My Mosca, upon hearing my brutal options, almost fainted, and seemed suddenly unable to catch his breath. When he regained his composure, he threw me an incredibly false look, closed one pious eyelid and said:
“Monsieur chevalier, it’s not the promise of life and a few coins that will open my lips, but my conscience, which, for the last three months, has been nagging me over this wicked and damnable enterprise on which I have unwillingly embarked, so astonished am I by all the blood that has to be spilt and the pillaging and murder that are supposed to take place here in Paris. In addition to all the horror and great carnage that are planned, it would mean the ruination and dissipation of the state, so that I would profit very little from the great riches that have been promised me if I were to lose my soul into the bargain and had to take the road to hell.”
“I detest this wily rascal,” broke in Giacomi in Italian, adding, “El mangia santi e caga diaboli.”‡
“Mosca,” I asked, in the same curt and cutting tone, “how much did they promise you?”
“Twenty thousand écus.”
“The king will give you an equal amount.”

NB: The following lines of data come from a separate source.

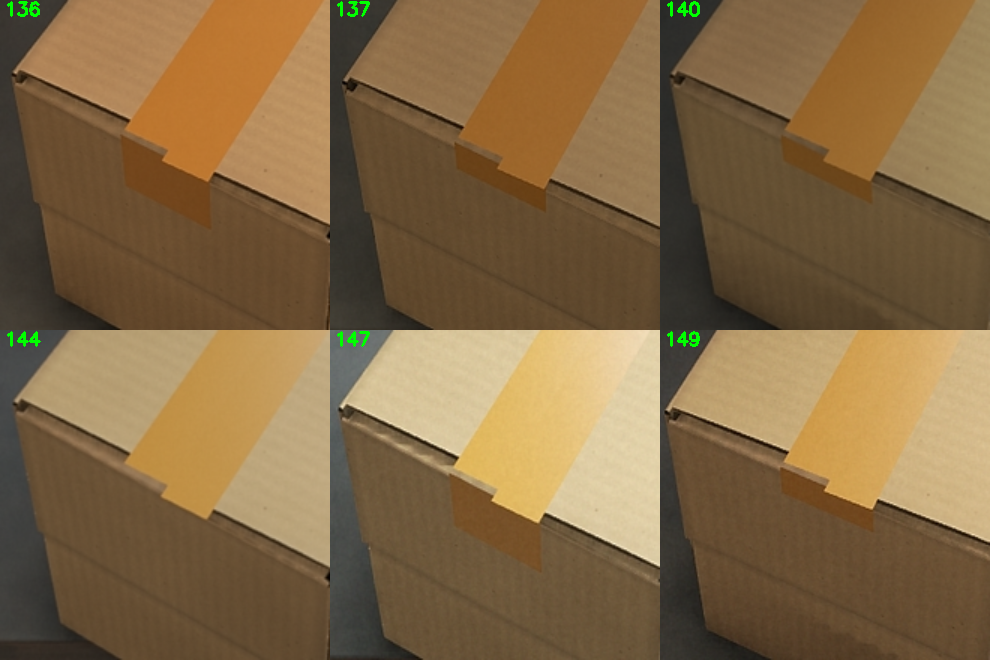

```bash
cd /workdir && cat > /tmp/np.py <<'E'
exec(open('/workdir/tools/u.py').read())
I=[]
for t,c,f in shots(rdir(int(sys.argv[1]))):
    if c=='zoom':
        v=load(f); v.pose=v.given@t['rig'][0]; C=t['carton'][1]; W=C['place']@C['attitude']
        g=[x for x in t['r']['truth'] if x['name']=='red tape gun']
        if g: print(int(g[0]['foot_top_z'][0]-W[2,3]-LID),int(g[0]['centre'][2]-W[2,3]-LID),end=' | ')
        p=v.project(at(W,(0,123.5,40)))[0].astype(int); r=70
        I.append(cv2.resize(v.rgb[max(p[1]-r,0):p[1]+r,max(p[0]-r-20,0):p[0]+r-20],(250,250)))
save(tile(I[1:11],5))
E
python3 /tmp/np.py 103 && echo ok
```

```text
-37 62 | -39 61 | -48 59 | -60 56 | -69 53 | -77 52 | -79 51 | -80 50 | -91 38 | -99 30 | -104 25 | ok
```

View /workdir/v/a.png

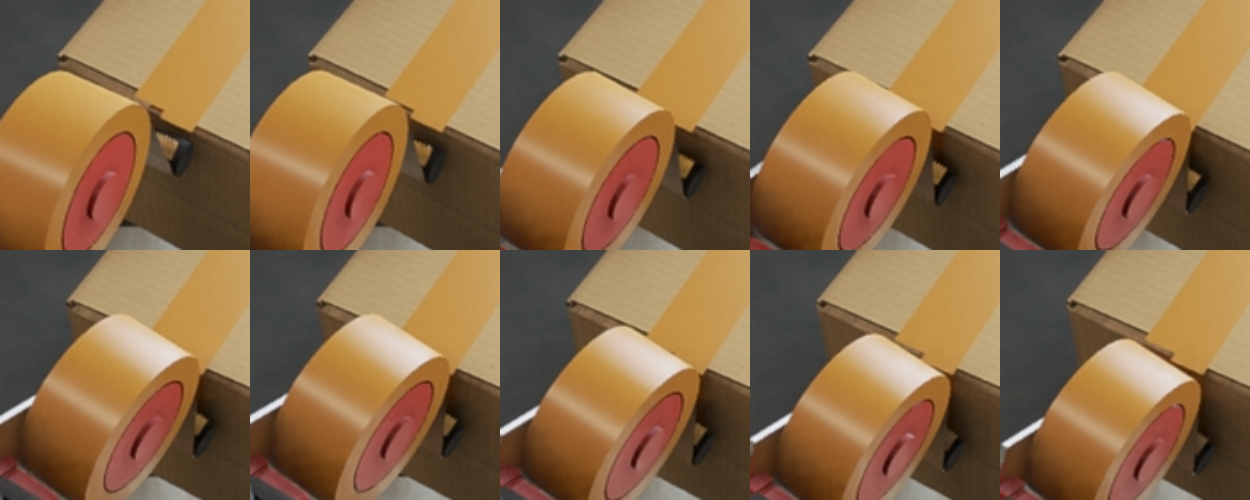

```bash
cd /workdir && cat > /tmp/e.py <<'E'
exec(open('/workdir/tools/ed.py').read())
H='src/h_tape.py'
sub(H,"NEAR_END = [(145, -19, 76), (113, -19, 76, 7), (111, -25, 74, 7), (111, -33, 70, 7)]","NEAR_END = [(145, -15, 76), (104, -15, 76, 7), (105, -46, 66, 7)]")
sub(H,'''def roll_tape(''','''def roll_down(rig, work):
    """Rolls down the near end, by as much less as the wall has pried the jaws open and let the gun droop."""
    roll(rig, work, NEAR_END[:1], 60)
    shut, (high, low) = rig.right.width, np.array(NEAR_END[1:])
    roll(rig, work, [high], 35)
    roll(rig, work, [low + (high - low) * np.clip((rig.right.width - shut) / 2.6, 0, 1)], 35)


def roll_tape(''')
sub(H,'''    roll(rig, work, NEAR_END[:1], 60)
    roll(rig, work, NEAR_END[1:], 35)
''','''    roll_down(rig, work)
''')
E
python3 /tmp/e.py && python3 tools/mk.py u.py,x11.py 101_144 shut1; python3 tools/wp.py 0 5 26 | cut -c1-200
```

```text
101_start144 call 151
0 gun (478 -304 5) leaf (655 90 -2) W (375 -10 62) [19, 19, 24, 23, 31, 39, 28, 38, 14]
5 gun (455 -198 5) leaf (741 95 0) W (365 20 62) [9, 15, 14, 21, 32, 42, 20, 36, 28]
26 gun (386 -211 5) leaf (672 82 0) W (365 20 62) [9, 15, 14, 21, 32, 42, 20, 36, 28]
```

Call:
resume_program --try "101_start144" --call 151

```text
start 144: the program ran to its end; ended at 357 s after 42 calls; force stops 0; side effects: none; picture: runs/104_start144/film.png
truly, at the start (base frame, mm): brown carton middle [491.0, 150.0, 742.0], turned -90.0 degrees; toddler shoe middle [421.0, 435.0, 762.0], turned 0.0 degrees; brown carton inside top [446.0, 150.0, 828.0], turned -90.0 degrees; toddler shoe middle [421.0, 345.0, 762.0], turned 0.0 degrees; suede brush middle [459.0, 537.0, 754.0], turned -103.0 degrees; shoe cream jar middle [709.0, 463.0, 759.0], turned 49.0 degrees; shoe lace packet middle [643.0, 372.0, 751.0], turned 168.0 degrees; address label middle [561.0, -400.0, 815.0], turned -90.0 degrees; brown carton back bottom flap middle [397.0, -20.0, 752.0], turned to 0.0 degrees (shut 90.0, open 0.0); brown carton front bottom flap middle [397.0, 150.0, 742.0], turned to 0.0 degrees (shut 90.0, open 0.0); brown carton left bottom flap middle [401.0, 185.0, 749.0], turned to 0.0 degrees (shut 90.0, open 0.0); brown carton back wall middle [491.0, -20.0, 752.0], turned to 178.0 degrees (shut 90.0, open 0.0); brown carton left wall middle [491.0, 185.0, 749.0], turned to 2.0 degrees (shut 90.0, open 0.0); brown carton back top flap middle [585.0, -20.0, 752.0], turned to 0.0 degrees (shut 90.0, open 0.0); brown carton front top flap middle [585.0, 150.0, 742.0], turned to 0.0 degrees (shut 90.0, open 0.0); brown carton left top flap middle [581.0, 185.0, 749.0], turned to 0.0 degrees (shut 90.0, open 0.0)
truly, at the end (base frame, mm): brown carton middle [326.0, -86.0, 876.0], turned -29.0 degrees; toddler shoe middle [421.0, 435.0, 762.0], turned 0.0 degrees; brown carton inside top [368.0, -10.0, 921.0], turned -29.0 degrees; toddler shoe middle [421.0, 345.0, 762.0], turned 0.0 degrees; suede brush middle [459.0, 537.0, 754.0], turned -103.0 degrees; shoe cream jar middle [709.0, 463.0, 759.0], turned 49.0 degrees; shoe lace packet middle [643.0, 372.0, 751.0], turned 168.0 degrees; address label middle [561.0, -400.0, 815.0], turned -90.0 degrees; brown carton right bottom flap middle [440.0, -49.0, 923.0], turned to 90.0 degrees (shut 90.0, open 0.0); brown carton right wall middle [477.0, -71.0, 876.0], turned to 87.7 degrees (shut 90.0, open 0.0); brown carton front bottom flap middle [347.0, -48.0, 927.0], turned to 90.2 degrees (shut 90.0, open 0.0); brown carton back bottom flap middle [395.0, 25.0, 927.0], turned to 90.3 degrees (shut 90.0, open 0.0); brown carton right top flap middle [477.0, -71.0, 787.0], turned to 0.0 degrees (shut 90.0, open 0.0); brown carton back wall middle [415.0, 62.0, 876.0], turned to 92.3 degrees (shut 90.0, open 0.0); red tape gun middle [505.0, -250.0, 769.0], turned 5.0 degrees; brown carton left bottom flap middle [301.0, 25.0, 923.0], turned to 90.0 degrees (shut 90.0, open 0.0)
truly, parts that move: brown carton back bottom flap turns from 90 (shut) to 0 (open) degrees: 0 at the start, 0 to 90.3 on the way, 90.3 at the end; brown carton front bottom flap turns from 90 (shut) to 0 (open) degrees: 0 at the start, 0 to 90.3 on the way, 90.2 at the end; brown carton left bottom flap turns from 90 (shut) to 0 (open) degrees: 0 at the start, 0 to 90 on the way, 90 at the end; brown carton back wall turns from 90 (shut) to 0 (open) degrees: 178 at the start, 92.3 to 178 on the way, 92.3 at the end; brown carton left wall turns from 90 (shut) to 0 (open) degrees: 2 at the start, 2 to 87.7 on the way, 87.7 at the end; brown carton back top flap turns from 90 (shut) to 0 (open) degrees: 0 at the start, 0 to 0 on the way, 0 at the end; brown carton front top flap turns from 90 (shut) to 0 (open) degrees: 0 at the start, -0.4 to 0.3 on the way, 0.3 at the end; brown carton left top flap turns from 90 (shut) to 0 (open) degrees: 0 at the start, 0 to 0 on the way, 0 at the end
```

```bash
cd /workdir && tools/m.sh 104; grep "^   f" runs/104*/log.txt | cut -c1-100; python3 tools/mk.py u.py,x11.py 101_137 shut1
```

“Ah, Monsieur chevalier,” replied Mosca, “it’s not the gold that motivates me, but my duty as a natural-born Frenchman, citizen of the first city in France, where my king was crowned and where I pledged my obedience at the time when I served as the lieutenant of the provostry of the Île-de-France. So much so that if some revolt were planned against the state, given the wages and profits that His Majesty bestows on me, I would b
e bound to warn him of it. Given these considerations, together with those that I’ve mentioned, and that I hold very dear to my heart—”
“Repeat those words, I beg you, Mosca—I didn’t quite hear them.”
“Which ones, Monsieur chevalier?” said Mosca, screwing up his eyes.
“The last ones.”
“I hold very dear to my heart.”
“Ah, that’s very good. Go on, I beg you.”
“…I decided to warn the king. But in considering how I’d go about it, I found myself very perplexed and troubled, given the difficulties attendant on it (not to mention the fear of being discovered by the conspirators), so that I remained perplexed and, as it were, sitting on my arse on the ground between two saddles.”
“What do you mean?” I asked.
“Monsieur,” he explained, suddenly opening his eyes wide and looking straight at me, “I couldn’t come to you because you had left on your feigned exile.”
At this blow, I remained silent, Giacomi, Miroul and I exchanging astonished glances.
“Mosca,” I said after a moment, “what do you mean, my ‘feigned’ exile? What are you talking about? Who considers it thus?”
“I do, Monsieur chevalier, and the Holy League. The League believes you to be the most faithful and immutable servant of the king, so much so that your house is marked as one of the first to be attacked and pillaged, and its occupants massacred.”
“Bah!” I said, more shaken than I wanted to appear. “We shall see what we shall see! Monsieur Mosca, let’s get back to our subject. Since I was away, why didn’t you warn Chancellor de Villequier, since you know him?”
“But that’s just it! I do know him,” replied Mosca. “Villequier would immediately have warned the queen mother, and she, to cover herself, would have warned the king. After which, the queen mother and Villequier would have persuaded the king that I was paid by the Huguenots and that my entire report was nothing but lies and falsehoods. So I would have risked being tortured by the king or killed by the League, if Villequier had secretly denounced me to them.”